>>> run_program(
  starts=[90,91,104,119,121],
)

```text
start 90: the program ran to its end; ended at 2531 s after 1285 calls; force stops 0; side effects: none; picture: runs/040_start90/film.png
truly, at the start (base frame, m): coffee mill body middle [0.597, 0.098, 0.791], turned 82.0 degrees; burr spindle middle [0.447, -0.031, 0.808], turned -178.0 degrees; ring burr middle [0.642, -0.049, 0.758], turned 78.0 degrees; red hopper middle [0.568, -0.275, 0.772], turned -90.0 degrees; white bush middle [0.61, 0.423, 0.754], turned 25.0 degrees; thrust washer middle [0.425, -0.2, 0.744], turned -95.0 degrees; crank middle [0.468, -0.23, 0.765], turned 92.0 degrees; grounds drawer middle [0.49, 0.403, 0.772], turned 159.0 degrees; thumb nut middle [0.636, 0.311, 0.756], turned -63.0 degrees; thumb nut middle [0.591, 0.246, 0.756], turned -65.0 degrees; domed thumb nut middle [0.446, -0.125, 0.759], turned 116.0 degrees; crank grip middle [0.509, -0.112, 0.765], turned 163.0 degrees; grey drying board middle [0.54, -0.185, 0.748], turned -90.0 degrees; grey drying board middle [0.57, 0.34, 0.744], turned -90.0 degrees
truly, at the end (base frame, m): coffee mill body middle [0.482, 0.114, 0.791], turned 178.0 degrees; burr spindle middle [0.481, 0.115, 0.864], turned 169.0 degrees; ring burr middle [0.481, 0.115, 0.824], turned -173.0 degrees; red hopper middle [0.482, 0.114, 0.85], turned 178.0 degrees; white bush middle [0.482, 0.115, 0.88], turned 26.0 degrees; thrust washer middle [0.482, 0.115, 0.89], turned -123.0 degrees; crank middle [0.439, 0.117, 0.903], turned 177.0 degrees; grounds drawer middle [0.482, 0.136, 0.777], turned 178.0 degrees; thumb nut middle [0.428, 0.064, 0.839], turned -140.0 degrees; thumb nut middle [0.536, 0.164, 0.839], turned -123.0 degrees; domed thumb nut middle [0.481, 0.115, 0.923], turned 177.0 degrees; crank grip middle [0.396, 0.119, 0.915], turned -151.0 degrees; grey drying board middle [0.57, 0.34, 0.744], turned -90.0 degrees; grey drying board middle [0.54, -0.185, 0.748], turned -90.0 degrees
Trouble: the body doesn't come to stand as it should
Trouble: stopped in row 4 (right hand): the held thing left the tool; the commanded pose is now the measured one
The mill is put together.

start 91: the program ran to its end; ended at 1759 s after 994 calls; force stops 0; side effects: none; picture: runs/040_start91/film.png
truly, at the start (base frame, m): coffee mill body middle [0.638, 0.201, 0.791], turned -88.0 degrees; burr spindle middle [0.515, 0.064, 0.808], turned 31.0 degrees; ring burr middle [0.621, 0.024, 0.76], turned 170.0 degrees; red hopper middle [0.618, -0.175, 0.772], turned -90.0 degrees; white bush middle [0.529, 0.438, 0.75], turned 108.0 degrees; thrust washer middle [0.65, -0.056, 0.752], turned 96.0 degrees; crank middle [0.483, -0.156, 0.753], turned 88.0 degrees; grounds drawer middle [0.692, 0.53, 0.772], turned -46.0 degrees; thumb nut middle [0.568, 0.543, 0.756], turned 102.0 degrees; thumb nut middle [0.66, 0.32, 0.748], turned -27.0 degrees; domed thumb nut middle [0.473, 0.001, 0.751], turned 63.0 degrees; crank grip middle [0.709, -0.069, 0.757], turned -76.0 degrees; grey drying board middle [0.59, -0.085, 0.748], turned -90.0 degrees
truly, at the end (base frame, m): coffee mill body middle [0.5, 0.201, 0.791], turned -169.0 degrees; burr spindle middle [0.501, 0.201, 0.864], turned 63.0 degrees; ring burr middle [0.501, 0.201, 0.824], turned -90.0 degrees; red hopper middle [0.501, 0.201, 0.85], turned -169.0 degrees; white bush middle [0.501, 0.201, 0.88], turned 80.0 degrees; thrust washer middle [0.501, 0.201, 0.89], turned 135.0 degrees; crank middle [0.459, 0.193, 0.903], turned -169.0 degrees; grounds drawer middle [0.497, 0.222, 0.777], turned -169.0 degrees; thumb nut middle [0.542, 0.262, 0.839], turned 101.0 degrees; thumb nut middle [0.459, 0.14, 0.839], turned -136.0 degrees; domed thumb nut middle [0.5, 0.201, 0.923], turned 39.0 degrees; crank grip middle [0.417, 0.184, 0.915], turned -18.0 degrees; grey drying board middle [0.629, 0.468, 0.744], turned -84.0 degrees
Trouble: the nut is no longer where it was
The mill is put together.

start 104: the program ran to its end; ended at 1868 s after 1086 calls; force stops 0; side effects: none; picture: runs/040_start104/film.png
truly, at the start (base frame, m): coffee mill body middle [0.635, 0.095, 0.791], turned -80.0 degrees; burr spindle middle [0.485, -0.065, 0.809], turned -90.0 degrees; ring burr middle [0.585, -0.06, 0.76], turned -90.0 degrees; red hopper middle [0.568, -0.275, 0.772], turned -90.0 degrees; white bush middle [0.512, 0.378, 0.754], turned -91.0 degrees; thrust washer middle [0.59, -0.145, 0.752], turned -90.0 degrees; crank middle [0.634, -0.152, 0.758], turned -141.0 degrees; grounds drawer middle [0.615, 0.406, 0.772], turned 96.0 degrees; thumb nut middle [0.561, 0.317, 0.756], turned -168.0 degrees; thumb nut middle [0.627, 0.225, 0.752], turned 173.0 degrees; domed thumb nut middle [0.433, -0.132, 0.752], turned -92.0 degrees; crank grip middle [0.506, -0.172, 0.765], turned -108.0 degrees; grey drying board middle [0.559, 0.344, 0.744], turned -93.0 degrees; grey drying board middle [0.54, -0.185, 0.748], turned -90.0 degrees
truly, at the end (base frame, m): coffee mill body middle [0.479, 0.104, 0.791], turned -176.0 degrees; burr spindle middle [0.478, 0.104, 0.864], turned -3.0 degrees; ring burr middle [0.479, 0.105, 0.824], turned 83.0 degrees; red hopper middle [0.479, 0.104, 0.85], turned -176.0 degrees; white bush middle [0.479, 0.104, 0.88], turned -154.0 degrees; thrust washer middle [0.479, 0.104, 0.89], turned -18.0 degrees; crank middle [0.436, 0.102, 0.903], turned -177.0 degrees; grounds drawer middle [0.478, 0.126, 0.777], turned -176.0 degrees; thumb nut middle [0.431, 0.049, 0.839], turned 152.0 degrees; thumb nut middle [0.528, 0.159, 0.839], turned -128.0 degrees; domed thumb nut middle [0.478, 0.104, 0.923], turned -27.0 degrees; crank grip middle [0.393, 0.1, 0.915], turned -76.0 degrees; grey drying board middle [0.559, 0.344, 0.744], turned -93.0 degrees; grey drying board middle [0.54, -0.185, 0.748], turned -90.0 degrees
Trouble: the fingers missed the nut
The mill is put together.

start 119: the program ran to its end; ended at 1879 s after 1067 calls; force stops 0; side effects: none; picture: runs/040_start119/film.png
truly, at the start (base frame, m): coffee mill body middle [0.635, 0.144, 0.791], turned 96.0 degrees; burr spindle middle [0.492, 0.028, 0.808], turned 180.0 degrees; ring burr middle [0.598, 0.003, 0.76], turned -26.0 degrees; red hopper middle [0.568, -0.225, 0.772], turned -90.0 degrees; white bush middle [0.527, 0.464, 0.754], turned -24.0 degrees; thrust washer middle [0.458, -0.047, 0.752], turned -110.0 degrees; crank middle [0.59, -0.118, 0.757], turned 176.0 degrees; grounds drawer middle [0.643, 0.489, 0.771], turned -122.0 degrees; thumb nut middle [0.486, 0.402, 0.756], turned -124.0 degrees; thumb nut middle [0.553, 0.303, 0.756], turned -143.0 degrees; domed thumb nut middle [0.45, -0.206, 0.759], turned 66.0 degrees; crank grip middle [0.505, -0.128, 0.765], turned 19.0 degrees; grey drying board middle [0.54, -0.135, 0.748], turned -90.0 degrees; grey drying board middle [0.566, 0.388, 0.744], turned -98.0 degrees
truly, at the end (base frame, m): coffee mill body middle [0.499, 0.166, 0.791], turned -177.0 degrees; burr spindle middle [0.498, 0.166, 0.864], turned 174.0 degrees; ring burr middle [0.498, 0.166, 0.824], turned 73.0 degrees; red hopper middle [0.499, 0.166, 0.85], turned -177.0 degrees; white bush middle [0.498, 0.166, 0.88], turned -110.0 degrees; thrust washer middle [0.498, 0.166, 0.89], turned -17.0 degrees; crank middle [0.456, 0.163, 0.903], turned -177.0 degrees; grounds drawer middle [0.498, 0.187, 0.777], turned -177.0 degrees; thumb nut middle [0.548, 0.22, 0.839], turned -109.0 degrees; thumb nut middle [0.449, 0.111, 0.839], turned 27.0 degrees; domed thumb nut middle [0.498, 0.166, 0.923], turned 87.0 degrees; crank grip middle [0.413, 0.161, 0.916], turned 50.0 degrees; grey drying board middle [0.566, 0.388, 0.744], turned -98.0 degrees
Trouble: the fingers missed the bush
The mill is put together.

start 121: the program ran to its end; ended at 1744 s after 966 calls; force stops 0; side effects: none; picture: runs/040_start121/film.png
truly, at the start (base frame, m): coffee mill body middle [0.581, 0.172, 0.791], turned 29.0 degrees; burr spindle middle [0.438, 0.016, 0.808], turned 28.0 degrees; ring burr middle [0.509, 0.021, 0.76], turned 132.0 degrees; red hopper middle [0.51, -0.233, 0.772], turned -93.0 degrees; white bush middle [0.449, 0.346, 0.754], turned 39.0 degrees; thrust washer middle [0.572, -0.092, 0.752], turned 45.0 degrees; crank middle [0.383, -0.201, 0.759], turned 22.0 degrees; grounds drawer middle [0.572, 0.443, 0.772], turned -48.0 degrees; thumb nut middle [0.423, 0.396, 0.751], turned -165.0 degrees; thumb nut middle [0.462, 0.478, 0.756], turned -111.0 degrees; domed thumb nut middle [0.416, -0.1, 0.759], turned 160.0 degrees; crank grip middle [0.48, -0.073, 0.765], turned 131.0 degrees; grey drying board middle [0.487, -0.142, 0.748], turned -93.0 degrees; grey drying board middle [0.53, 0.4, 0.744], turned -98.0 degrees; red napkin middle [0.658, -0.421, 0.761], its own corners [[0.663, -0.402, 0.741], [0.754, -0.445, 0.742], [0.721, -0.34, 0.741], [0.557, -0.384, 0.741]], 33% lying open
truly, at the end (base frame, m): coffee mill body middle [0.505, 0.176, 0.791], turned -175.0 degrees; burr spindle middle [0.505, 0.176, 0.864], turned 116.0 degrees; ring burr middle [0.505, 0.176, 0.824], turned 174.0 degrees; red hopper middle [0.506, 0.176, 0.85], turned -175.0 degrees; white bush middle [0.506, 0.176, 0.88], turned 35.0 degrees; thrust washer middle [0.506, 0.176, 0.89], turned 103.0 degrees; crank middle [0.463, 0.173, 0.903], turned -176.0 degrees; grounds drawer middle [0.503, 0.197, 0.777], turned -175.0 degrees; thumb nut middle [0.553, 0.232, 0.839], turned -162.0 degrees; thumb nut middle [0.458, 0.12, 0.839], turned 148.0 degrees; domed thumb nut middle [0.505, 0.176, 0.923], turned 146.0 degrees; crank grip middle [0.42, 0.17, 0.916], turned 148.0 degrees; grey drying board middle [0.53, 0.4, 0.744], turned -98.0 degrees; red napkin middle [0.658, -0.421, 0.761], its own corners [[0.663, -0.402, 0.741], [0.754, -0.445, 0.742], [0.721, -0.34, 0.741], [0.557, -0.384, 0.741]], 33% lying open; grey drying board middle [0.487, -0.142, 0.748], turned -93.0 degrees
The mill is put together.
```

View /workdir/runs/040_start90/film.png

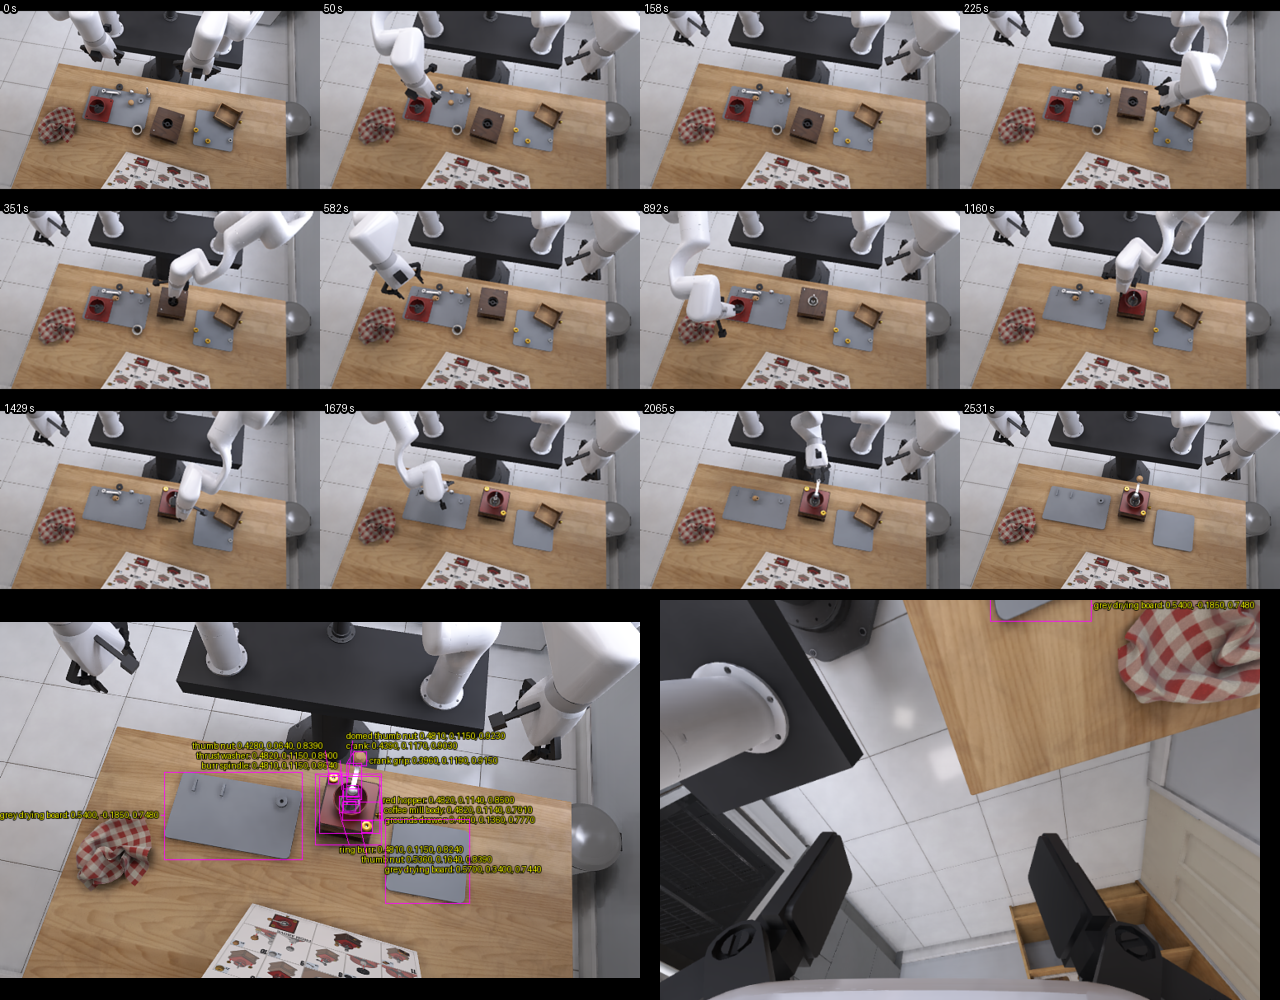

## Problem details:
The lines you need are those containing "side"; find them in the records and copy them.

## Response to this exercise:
start 90: the program ran to its end; ended at 2531 s after 1285 calls; force stops 0; side effects: none; picture: runs/040_start90/film.png
start 91: the program ran to its end; ended at 1759 s after 994 calls; force stops 0; side effects: none; picture: runs/040_start91/film.png
start 104: the program ran to its end; ended at 1868 s after 1086 calls; force stops 0; side effects: none; picture: runs/040_start104/film.png
start 119: the program ran to its end; ended at 1879 s after 1067 calls; force stops 0; side effects: none; picture: runs/040_start119/film.png
start 121: the program ran to its end; ended at 1744 s after 966 calls; force stops 0; side effects: none; picture: runs/040_start121/film.png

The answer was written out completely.